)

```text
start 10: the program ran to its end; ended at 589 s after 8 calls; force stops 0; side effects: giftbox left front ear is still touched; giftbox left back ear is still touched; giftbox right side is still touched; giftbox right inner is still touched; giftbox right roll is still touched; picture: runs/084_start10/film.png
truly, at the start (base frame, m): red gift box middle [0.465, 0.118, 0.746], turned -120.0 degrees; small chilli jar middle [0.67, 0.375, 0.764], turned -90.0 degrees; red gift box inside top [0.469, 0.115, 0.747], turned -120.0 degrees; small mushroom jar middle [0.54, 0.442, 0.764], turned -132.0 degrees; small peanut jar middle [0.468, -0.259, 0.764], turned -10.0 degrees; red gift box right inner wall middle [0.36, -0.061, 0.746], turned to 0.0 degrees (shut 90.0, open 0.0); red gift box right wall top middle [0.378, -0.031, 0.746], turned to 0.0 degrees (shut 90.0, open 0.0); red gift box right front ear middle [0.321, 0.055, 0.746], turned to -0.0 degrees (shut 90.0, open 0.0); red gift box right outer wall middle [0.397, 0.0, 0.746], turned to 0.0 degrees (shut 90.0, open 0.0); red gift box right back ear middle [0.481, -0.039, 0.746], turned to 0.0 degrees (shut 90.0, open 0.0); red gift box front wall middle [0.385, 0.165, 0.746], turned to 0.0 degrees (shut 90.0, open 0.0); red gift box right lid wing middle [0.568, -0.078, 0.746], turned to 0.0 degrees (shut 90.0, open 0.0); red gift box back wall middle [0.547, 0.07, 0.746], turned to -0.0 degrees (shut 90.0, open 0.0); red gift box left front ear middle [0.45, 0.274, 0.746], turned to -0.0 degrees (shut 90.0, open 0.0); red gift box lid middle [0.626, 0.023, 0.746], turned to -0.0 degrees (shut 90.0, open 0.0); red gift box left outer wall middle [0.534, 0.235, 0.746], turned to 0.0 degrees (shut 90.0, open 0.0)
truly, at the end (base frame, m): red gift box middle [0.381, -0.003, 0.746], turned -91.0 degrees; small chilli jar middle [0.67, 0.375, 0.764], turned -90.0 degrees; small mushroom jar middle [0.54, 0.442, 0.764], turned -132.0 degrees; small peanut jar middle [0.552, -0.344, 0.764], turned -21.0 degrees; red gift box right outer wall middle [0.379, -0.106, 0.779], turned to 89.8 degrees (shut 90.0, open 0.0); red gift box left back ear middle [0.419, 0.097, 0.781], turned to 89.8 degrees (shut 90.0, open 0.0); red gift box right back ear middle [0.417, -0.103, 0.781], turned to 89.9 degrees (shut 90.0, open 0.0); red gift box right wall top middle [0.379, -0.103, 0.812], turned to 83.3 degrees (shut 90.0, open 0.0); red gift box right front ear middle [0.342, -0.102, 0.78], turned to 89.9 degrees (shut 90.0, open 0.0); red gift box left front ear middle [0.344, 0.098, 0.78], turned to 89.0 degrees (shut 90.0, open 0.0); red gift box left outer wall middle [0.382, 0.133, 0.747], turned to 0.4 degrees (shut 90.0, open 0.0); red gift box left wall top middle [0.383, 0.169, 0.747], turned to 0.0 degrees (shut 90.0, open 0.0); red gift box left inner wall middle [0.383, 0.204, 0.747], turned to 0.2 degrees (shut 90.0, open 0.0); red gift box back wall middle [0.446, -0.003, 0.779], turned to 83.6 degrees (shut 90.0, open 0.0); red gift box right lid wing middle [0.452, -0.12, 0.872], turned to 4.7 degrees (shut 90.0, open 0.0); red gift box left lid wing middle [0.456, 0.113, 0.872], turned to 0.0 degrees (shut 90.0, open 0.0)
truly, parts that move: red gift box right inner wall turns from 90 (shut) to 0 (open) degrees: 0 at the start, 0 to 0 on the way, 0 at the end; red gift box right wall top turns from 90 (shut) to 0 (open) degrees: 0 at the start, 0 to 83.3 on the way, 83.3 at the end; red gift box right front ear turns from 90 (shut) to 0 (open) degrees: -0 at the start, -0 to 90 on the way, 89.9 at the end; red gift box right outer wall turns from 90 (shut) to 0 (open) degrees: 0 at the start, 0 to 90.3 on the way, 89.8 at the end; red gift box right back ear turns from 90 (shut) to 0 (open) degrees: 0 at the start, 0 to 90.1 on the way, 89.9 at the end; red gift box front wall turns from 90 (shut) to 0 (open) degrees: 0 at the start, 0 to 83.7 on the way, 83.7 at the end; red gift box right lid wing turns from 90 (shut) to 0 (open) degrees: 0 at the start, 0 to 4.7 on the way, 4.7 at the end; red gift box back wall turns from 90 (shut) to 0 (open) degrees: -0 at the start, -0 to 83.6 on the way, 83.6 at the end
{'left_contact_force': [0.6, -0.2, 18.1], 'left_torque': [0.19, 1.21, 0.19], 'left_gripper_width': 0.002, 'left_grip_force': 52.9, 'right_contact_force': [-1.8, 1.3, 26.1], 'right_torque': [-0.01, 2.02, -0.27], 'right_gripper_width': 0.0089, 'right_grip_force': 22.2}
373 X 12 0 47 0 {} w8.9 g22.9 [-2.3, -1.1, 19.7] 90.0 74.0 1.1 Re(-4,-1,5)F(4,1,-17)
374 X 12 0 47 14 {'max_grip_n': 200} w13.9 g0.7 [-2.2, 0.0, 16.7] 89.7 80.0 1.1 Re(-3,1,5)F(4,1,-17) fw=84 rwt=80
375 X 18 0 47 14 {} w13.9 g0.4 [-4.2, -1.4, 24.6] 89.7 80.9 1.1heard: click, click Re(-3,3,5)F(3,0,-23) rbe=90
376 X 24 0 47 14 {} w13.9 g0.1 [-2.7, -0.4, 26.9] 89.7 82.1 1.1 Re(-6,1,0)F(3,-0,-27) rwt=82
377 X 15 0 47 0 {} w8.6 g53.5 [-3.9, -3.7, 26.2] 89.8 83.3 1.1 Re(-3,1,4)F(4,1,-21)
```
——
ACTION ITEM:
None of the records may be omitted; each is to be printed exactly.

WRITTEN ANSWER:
)

```text
start 10: the program ran to its end; ended at 589 s after 8 calls; force stops 0; side effects: giftbox left front ear is still touched; giftbox left back ear is still touched; giftbox right side is still touched; giftbox right inner is still touched; giftbox right roll is still touched; picture: runs/084_start10/film.png
truly, at the start (base frame, m): red gift box middle [0.465, 0.118, 0.746], turned -120.0 degrees; small chilli jar middle [0.67, 0.375, 0.764], turned -90.0 degrees; red gift box inside top [0.469, 0.115, 0.747], turned -120.0 degrees; small mushroom jar middle [0.54, 0.442, 0.764], turned -132.0 degrees; small peanut jar middle [0.468, -0.259, 0.764], turned -10.0 degrees; red gift box right inner wall middle [0.36, -0.061, 0.746], turned to 0.0 degrees (shut 90.0, open 0.0); red gift box right wall top middle [0.378, -0.031, 0.746], turned to 0.0 degrees (shut 90.0, open 0.0); red gift box right front ear middle [0.321, 0.055, 0.746], turned to -0.0 degrees (shut 90.0, open 0.0); red gift box right outer wall middle [0.397, 0.0, 0.746], turned to 0.0 degrees (shut 90.0, open 0.0); red gift box right back ear middle [0.481, -0.039, 0.746], turned to 0.0 degrees (shut 90.0, open 0.0); red gift box front wall middle [0.385, 0.165, 0.746], turned to 0.0 degrees (shut 90.0, open 0.0); red gift box right lid wing middle [0.568, -0.078, 0.746], turned to 0.0 degrees (shut 90.0, open 0.0); red gift box back wall middle [0.547, 0.07, 0.746], turned to -0.0 degrees (shut 90.0, open 0.0); red gift box left front ear middle [0.45, 0.274, 0.746], turned to -0.0 degrees (shut 90.0, open 0.0); red gift box lid middle [0.626, 0.023, 0.746], turned to -0.0 degrees (shut 90.0, open 0.0); red gift box left outer wall middle [0.534, 0.235, 0.746], turned to 0.0 degrees (shut 90.0, open 0.0)
truly, at the end (base frame, m): red gift box middle [0.381, -0.003, 0.746], turned -91.0 degrees; small chilli jar middle [0.67, 0.375, 0.764], turned -90.0 degrees; small mushroom jar middle [0.54, 0.442, 0.764], turned -132.0 degrees; small peanut jar middle [0.552, -0.344, 0.764], turned -21.0 degrees; red gift box right outer wall middle [0.379, -0.106, 0.779], turned to 89.8 degrees (shut 90.0, open 0.0); red gift box left back ear middle [0.419, 0.097, 0.781], turned to 89.8 degrees (shut 90.0, open 0.0); red gift box right back ear middle [0.417, -0.103, 0.781], turned to 89.9 degrees (shut 90.0, open 0.0); red gift box right wall top middle [0.379, -0.103, 0.812], turned to 83.3 degrees (shut 90.0, open 0.0); red gift box right front ear middle [0.342, -0.102, 0.78], turned to 89.9 degrees (shut 90.0, open 0.0); red gift box left front ear middle [0.344, 0.098, 0.78], turned to 89.0 degrees (shut 90.0, open 0.0); red gift box left outer wall middle [0.382, 0.133, 0.747], turned to 0.4 degrees (shut 90.0, open 0.0); red gift box left wall top middle [0.383, 0.169, 0.747], turned to 0.0 degrees (shut 90.0, open 0.0); red gift box left inner wall middle [0.383, 0.204, 0.747], turned to 0.2 degrees (shut 90.0, open 0.0); red gift box back wall middle [0.446, -0.003, 0.779], turned to 83.6 degrees (shut 90.0, open 0.0); red gift box right lid wing middle [0.452, -0.12, 0.872], turned to 4.7 degrees (shut 90.0, open 0.0); red gift box left lid wing middle [0.456, 0.113, 0.872], turned to 0.0 degrees (shut 90.0, open 0.0)
truly, parts that move: red gift box right inner wall turns from 90 (shut) to 0 (open) degrees: 0 at the start, 0 to 0 on the way, 0 at the end; red gift box right wall top turns from 90 (shut) to 0 (open) degrees: 0 at the start, 0 to 83.3 on the way, 83.3 at the end; red gift box right front ear turns from 90 (shut) to 0 (open) degrees: -0 at the start, -0 to 90 on the way, 89.9 at the end; red gift box right outer wall turns from 90 (shut) to 0 (open) degrees: 0 at the start, 0 to 90.3 on the way, 89.8 at the end; red gift box right back ear turns from 90 (shut) to 0 (open) degrees: 0 at the start, 0 to 90.1 on the way, 89.9 at the end; red gift box front wall turns from 90 (shut) to 0 (open) degrees: 0 at the start, 0 to 83.7 on the way, 83.7 at the end; red gift box right lid wing turns from 90 (shut) to 0 (open) degrees: 0 at the start, 0 to 4.7 on the way, 4.7 at the end; red gift box back wall turns from 90 (shut) to 0 (open) degrees: -0 at the start, -0 to 83.6 on the way, 83.6 at the end
{'left_contact_force': [0.6, -0.2, 18.1], 'left_torque': [0.19, 1.21, 0.19], 'left_gripper_width': 0.002, 'left_grip_force': 52.9, 'right_contact_force': [-1.8, 1.3, 26.1], 'right_torque': [-0.01, 2.02, -0.27], 'right_gripper_width': 0.0089, 'right_grip_force': 22.2}
373 X 12 0 47 0 {} w8.9 g22.9 [-2.3, -1.1, 19.7] 90.0 74.0 1.1 Re(-4,-1,5)F(4,1,-17)
374 X 12 0 47 14 {'max_grip_n': 200} w13.9 g0.7 [-2.2, 0.0, 16.7] 89.7 80.0 1.1 Re(-3,1,5)F(4,1,-17) fw=84 rwt=80
375 X 18 0 47 14 {} w13.9 g0.4 [-4.2, -1.4, 24.6] 89.7 80.9 1.1heard: click, click Re(-3,3,5)F(3,0,-23) rbe=90
376 X 24 0 47 14 {} w13.9 g0.1 [-2.7, -0.4, 26.9] 89.7 82.1 1.1 Re(-6,1,0)F(3,-0,-27) rwt=82
377 X 15 0 47 0 {} w8.6 g53.5 [-3.9, -3.7, 26.2] 89.8 83.3 1.1 Re(-3,1,4)F(4,1,-21)
```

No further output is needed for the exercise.